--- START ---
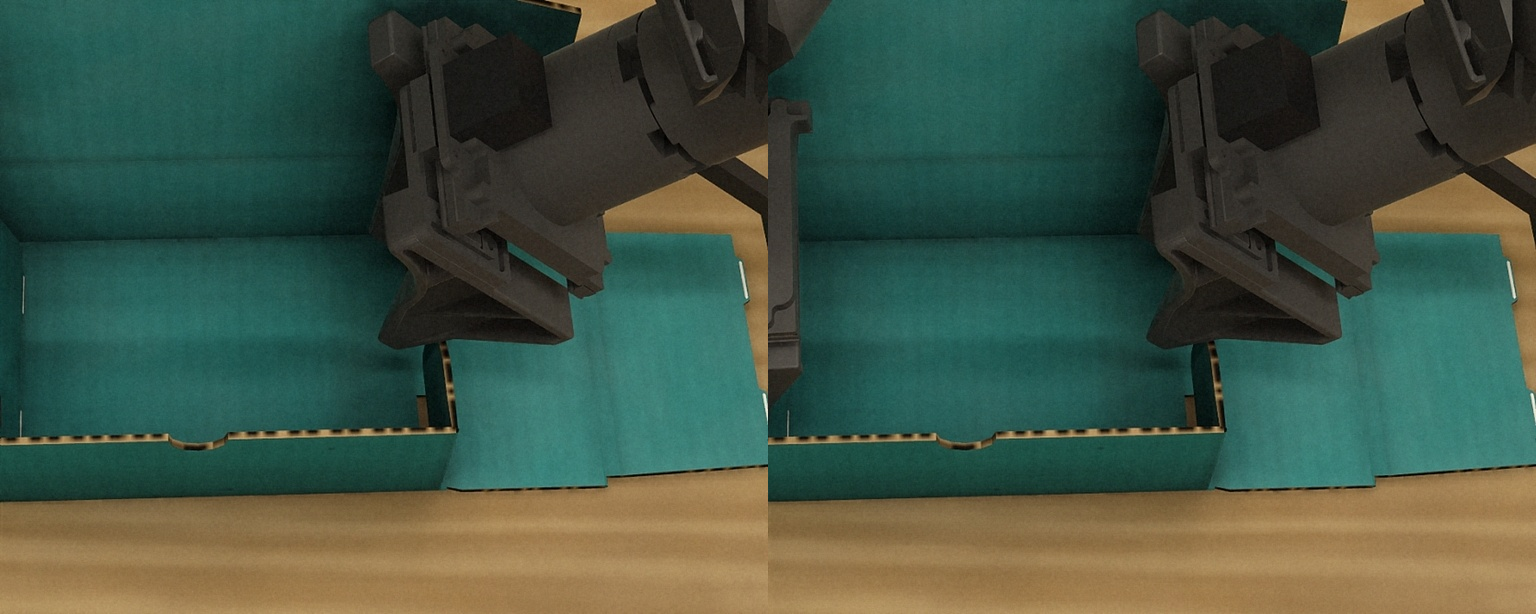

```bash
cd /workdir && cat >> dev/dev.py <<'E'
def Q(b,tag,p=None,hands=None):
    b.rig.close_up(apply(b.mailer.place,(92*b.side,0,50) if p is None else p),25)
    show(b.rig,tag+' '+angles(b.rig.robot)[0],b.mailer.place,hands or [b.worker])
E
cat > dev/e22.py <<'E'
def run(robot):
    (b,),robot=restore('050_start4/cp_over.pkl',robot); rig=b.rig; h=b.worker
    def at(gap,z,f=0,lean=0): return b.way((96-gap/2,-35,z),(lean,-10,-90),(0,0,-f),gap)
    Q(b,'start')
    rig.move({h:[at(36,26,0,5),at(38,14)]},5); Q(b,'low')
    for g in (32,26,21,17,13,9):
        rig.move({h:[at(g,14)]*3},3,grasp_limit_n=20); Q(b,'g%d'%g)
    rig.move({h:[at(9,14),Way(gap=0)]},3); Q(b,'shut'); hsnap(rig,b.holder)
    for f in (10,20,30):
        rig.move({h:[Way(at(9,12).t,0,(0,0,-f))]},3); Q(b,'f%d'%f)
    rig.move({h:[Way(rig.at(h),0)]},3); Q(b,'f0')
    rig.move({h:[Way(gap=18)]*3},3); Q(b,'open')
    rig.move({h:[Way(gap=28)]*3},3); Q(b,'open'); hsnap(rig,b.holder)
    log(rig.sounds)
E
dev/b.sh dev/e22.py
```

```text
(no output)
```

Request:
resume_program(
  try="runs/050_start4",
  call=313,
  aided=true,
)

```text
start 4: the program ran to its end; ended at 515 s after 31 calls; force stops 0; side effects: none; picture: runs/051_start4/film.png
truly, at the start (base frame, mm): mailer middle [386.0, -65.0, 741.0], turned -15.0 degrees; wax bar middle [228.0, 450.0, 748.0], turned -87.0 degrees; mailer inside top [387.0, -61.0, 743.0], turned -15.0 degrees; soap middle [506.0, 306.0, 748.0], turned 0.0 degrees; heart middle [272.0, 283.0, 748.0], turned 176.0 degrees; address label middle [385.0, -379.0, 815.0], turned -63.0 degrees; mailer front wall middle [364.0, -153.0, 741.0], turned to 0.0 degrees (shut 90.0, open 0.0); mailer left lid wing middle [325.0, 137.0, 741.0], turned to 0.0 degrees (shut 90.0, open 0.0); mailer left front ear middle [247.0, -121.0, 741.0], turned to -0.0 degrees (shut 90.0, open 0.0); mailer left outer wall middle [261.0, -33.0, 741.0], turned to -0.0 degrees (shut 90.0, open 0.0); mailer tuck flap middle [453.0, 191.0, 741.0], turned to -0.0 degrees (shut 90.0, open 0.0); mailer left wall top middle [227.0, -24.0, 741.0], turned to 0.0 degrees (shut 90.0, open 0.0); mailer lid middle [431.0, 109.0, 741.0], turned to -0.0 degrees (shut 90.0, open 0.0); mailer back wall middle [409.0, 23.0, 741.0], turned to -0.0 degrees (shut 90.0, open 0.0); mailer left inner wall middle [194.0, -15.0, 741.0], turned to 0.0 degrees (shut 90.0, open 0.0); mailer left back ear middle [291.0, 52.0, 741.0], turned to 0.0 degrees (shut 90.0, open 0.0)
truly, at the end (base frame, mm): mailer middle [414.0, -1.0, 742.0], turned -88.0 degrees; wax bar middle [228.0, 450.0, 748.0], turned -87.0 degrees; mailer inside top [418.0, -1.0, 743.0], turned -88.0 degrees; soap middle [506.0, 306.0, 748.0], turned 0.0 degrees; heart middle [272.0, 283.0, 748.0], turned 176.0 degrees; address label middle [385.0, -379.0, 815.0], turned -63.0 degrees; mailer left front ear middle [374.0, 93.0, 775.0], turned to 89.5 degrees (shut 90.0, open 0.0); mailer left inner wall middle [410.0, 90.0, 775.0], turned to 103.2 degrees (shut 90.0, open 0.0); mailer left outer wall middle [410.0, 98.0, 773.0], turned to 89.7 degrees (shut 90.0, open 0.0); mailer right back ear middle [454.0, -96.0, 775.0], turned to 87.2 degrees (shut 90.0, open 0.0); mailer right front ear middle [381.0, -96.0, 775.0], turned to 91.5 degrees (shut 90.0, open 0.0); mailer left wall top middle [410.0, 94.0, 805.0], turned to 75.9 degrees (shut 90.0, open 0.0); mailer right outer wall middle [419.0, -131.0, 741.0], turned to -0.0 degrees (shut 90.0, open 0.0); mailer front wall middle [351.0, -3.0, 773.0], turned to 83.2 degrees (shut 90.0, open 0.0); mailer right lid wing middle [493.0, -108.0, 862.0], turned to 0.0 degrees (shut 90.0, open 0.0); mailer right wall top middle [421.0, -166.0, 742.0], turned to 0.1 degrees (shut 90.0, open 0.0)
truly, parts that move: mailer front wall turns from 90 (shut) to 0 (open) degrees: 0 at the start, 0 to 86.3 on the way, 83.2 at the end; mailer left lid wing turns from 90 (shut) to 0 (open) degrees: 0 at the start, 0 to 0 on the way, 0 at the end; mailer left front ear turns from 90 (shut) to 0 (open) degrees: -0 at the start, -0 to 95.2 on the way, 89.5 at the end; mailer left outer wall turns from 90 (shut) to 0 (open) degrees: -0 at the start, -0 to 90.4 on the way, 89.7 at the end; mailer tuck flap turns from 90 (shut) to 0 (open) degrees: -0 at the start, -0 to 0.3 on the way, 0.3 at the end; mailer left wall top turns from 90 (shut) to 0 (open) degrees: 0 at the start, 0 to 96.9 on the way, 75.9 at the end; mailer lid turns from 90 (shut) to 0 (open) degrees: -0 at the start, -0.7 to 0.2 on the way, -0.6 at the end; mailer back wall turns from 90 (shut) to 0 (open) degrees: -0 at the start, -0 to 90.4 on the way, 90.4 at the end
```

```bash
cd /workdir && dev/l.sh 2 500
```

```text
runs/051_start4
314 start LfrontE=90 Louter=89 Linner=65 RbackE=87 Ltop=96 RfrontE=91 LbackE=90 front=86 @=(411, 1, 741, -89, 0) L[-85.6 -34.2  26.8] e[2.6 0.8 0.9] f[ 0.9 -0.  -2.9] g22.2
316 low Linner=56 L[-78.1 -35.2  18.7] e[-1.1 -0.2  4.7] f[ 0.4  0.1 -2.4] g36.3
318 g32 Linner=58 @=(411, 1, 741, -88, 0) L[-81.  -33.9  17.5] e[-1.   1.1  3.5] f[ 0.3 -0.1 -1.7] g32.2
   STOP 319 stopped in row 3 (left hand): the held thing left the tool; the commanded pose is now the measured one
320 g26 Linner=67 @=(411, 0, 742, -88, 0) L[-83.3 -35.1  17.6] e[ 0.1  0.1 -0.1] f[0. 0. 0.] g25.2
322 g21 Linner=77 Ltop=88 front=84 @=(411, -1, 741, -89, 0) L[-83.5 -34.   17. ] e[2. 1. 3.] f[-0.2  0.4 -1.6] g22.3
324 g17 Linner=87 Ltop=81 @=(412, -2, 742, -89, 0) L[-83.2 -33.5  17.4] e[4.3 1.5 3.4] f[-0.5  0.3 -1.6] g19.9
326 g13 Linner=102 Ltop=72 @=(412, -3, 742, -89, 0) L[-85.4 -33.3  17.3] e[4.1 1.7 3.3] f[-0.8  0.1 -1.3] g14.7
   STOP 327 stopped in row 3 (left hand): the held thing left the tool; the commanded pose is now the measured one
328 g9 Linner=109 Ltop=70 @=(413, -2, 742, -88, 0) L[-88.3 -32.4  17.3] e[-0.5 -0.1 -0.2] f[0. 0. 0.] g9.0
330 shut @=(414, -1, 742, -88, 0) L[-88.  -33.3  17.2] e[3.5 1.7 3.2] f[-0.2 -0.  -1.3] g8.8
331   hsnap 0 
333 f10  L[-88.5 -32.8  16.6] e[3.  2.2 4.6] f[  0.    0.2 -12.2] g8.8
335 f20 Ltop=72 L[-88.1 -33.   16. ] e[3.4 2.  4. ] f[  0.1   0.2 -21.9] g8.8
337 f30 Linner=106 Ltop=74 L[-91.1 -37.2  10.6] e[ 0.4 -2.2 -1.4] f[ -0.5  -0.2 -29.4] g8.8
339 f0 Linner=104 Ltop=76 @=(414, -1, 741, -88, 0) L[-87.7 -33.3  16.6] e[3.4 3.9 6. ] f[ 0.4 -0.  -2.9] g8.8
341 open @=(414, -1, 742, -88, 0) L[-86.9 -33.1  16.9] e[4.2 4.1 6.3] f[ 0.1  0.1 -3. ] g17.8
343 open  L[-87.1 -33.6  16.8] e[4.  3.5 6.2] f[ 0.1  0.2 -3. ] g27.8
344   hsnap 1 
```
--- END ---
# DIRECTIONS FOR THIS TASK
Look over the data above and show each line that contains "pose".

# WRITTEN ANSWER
   STOP 319 stopped in row 3 (left hand): the held thing left the tool; the commanded pose is now the measured one
   STOP 327 stopped in row 3 (left hand): the held thing left the tool; the commanded pose is now the measured one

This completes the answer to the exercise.